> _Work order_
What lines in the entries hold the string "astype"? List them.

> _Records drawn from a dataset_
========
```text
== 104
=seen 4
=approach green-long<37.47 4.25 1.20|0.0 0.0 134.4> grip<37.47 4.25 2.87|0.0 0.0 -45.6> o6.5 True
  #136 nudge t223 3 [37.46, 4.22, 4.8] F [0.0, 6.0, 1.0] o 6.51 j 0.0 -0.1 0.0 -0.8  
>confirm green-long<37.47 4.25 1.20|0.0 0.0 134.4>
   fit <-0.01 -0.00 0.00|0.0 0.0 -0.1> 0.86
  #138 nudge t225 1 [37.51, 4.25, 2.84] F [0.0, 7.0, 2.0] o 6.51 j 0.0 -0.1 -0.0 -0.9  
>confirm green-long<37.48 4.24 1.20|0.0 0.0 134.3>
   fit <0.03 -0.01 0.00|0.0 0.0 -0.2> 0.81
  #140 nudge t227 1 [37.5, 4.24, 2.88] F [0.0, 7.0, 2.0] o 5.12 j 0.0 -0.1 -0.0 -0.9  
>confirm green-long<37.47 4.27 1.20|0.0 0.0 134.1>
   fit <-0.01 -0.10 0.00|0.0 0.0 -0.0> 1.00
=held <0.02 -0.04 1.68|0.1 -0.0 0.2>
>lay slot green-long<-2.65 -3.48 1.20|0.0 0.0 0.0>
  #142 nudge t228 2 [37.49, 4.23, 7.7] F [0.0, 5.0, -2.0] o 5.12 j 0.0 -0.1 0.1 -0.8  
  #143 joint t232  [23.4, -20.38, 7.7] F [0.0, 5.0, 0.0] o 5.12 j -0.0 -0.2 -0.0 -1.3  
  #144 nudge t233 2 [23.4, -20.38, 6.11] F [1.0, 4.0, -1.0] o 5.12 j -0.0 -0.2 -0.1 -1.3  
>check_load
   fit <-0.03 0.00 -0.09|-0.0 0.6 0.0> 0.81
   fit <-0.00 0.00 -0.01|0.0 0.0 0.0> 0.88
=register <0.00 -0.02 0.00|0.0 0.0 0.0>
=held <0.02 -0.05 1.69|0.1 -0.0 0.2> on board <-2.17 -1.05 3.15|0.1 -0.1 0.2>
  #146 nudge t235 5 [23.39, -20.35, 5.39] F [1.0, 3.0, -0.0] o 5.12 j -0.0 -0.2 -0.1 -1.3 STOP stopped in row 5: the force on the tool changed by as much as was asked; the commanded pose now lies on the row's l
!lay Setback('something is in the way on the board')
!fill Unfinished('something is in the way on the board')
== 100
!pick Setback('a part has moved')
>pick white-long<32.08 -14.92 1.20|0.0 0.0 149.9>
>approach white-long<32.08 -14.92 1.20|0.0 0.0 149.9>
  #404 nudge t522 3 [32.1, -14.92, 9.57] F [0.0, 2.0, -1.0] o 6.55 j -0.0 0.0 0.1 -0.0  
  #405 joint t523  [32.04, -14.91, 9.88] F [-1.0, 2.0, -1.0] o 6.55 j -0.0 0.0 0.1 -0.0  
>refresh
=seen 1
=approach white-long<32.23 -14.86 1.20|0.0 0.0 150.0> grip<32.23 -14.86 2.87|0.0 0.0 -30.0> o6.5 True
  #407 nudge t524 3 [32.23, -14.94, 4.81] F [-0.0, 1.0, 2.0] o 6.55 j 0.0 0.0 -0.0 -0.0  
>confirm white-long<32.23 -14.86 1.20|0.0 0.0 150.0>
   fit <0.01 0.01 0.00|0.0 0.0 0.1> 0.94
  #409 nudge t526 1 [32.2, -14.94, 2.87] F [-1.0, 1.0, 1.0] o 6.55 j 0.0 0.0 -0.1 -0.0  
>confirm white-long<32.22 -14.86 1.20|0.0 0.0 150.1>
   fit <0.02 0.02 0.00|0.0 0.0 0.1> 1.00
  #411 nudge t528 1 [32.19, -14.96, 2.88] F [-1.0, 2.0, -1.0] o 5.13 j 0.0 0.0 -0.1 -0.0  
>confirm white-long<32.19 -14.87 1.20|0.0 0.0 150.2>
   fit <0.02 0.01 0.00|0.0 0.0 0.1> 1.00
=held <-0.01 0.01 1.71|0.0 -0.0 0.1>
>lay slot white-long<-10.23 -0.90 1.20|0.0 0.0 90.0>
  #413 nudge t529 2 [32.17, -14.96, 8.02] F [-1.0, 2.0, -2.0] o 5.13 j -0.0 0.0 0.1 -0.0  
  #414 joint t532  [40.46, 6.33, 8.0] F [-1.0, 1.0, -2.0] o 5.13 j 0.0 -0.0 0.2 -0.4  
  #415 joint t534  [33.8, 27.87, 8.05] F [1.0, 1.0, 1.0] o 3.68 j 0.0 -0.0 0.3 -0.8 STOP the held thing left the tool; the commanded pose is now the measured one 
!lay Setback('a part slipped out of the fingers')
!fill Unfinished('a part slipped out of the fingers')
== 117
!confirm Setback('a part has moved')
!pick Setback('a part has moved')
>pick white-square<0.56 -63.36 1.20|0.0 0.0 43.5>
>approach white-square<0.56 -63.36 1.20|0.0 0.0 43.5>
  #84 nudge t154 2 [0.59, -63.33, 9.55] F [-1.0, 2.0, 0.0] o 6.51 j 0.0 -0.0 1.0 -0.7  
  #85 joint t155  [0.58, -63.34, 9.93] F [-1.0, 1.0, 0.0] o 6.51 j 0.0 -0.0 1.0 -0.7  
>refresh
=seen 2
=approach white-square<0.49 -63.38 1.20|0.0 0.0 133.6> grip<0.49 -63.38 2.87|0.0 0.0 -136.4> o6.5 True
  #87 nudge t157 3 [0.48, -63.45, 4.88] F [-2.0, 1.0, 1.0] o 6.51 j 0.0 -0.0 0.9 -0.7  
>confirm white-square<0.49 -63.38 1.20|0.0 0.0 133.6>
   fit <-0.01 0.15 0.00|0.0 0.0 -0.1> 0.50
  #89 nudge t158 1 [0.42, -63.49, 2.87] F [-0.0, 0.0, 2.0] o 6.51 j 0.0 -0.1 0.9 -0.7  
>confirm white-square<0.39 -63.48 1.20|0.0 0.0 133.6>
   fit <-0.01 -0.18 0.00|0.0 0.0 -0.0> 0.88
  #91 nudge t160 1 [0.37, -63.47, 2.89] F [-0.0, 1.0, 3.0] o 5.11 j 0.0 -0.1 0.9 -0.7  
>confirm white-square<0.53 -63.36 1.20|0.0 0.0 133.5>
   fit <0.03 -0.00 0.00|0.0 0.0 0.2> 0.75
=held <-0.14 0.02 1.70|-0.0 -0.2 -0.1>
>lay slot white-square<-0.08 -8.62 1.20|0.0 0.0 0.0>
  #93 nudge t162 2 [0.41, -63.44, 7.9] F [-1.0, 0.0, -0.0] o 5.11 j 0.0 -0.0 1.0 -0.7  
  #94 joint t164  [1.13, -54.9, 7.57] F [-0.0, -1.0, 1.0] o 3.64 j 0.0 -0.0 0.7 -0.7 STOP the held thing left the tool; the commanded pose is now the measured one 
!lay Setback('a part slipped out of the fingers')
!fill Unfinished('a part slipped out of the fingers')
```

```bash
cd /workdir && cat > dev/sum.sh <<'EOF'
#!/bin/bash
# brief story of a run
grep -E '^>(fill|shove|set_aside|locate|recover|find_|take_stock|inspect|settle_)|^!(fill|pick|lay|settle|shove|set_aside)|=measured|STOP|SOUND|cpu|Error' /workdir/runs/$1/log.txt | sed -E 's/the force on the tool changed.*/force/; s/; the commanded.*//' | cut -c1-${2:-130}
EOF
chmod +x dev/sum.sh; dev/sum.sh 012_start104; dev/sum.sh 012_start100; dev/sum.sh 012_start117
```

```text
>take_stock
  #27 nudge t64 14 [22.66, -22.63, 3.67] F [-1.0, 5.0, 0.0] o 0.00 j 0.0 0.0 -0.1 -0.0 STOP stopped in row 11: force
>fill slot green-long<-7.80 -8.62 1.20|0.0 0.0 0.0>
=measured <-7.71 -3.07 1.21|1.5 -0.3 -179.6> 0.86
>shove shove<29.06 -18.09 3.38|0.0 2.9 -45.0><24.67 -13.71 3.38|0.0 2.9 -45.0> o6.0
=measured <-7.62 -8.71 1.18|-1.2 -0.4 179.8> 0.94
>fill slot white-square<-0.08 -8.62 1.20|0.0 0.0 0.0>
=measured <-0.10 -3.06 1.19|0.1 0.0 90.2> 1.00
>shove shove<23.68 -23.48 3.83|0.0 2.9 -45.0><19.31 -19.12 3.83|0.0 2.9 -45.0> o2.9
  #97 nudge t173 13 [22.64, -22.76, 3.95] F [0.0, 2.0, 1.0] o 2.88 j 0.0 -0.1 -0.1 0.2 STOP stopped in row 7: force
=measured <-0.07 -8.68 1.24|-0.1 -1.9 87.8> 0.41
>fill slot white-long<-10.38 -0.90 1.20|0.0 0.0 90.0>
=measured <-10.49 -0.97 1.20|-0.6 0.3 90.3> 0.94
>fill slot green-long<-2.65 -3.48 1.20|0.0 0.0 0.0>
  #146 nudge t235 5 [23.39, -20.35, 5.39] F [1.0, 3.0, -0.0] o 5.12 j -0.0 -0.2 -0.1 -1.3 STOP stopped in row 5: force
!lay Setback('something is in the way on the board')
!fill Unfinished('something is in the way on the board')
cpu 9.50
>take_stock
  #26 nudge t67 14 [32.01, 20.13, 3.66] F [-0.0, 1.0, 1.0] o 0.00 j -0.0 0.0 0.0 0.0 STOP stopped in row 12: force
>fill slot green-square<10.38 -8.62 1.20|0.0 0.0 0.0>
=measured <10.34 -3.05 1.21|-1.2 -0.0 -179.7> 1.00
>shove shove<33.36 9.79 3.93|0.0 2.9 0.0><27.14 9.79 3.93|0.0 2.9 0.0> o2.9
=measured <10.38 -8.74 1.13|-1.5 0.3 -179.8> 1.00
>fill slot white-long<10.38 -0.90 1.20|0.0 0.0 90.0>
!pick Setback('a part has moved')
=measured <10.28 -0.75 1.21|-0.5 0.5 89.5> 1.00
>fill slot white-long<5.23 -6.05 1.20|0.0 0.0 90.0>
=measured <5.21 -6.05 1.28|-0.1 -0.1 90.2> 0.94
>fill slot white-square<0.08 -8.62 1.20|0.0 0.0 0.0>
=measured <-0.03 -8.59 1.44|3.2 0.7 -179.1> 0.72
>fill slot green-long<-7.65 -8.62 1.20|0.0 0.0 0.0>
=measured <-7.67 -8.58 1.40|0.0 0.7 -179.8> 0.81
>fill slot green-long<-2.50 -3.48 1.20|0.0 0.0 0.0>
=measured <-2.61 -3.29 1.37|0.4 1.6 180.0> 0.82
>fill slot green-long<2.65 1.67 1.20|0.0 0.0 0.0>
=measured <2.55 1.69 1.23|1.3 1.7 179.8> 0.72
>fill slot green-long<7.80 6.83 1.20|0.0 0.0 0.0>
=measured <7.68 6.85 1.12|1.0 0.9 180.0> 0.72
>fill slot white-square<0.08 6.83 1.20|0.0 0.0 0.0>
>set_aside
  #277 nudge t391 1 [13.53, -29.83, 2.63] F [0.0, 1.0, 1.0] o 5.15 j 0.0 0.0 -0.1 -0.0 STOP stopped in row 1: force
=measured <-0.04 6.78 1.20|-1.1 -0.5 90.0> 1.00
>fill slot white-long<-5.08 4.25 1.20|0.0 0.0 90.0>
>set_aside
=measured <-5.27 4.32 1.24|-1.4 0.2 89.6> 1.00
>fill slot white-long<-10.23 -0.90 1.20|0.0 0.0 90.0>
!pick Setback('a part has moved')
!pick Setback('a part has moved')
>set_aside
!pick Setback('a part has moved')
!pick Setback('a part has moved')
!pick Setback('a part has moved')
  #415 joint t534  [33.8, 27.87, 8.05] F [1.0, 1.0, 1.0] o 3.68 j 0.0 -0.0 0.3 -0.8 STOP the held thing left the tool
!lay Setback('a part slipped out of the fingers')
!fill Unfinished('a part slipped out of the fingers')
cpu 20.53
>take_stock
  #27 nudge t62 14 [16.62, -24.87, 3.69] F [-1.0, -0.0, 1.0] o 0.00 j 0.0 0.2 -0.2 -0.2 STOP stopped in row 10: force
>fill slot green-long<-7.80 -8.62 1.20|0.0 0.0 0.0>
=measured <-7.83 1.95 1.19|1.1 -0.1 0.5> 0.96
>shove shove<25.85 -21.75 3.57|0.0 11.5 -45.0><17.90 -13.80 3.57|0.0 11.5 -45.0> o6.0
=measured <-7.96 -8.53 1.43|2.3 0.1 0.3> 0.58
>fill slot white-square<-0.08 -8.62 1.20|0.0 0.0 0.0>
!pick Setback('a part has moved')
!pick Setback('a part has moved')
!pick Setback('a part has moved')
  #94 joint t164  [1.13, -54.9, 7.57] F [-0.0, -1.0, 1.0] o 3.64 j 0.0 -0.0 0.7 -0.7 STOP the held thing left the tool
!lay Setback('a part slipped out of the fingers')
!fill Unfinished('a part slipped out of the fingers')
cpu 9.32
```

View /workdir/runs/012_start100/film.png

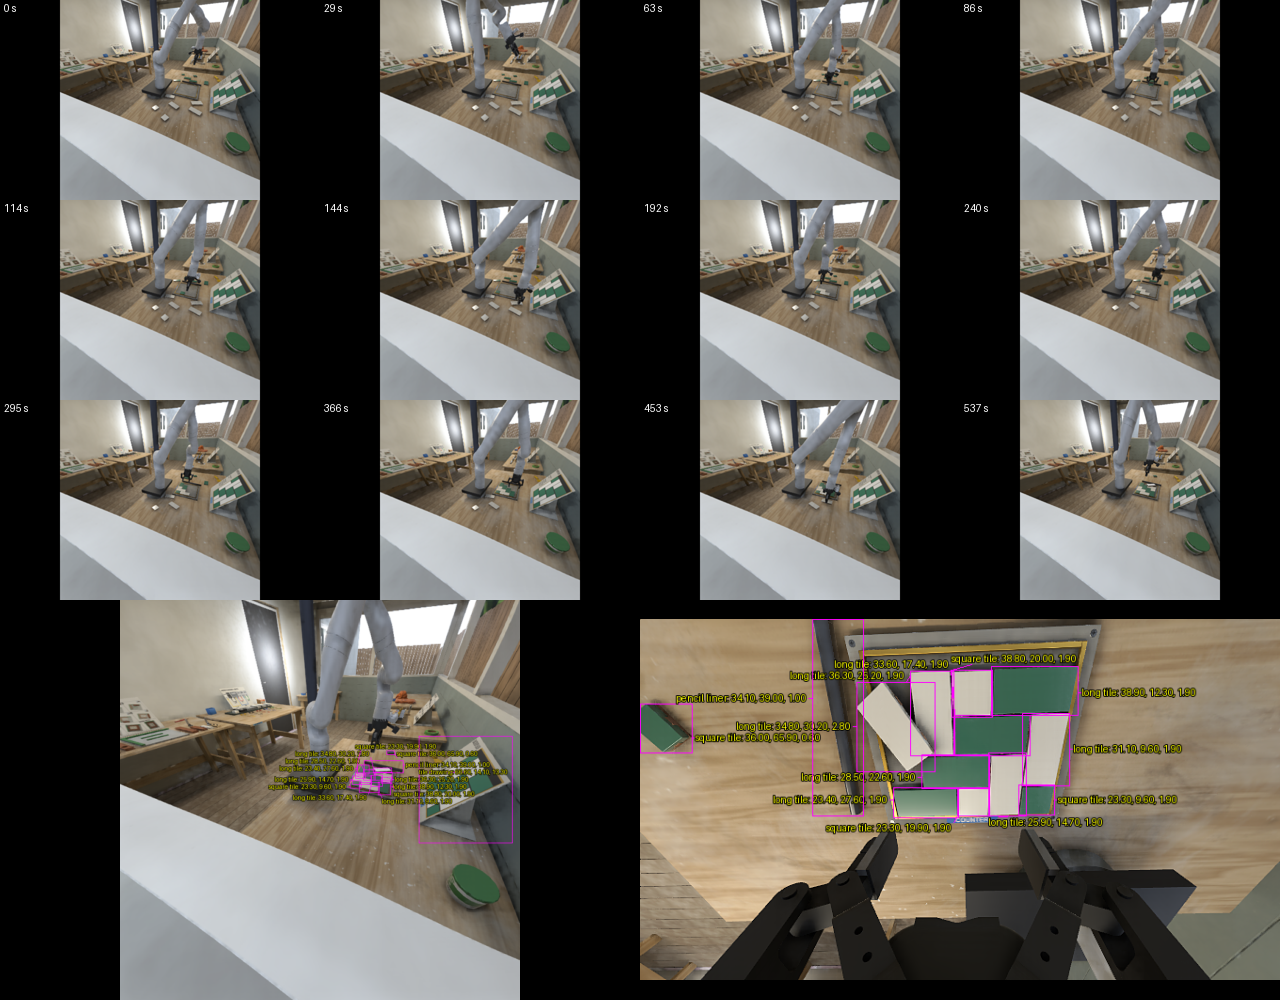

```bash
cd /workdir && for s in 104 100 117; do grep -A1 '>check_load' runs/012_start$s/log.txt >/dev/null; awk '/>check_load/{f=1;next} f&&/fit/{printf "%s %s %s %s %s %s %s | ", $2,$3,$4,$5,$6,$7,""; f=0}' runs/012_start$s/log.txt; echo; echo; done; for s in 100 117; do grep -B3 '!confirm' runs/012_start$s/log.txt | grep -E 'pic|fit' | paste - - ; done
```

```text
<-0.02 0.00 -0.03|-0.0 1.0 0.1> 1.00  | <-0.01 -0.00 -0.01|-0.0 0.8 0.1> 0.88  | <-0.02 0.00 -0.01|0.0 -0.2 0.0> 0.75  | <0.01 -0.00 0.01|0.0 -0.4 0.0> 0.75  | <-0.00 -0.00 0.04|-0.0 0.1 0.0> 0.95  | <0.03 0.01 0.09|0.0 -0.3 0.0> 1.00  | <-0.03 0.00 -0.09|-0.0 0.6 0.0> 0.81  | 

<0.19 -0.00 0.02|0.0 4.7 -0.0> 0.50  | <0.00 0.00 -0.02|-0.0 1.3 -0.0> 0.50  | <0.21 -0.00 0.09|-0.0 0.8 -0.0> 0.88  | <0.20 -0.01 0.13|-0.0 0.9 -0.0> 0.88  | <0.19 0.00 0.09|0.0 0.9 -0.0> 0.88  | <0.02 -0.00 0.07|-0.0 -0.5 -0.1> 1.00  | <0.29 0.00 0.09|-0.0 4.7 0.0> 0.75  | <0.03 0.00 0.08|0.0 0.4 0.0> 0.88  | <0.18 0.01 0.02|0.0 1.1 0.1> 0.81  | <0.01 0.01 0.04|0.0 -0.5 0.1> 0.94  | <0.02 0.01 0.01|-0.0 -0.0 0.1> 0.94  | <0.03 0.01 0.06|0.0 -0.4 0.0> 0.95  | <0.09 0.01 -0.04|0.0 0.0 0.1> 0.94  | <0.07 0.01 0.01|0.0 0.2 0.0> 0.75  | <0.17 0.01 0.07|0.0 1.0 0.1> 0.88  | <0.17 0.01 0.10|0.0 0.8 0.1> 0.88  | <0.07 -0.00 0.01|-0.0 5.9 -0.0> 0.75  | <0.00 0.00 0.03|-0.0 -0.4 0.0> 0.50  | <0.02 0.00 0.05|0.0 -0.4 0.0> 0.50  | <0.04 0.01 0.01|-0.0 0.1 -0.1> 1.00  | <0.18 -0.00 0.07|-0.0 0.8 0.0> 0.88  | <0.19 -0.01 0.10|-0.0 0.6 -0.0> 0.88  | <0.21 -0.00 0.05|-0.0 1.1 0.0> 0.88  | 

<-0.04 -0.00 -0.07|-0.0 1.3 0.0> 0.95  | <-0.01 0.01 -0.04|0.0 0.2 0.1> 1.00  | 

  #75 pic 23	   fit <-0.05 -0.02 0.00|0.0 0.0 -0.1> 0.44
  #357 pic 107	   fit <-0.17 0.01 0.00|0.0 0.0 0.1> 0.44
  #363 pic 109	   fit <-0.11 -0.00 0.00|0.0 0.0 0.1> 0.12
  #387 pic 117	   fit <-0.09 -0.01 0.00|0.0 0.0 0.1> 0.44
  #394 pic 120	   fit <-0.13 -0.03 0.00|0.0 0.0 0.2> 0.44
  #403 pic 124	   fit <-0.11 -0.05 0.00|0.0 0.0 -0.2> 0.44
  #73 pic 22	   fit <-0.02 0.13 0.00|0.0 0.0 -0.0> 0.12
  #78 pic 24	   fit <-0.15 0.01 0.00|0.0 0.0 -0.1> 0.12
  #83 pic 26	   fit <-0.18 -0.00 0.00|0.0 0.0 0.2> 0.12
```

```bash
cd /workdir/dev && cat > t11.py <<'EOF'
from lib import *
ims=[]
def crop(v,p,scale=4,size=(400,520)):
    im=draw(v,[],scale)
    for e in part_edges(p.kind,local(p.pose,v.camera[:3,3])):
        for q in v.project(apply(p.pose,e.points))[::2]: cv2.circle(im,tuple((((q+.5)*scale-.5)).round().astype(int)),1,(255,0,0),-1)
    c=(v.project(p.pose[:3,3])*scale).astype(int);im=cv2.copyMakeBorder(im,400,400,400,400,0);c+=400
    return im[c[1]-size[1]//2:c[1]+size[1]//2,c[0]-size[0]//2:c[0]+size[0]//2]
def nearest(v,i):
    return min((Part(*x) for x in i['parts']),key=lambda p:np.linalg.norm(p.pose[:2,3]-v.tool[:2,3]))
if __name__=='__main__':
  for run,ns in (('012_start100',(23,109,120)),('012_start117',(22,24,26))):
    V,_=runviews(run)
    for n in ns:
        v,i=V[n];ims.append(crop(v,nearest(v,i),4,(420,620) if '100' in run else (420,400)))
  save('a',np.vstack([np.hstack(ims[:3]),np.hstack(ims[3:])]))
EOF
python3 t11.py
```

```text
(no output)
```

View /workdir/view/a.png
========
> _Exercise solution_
        for q in v.project(apply(p.pose,e.points))[::2]: cv2.circle(im,tuple((((q+.5)*scale-.5)).round().astype(int)),1,(255,0,0),-1)
    c=(v.project(p.pose[:3,3])*scale).astype(int);im=cv2.copyMakeBorder(im,400,400,400,400,0);c+=400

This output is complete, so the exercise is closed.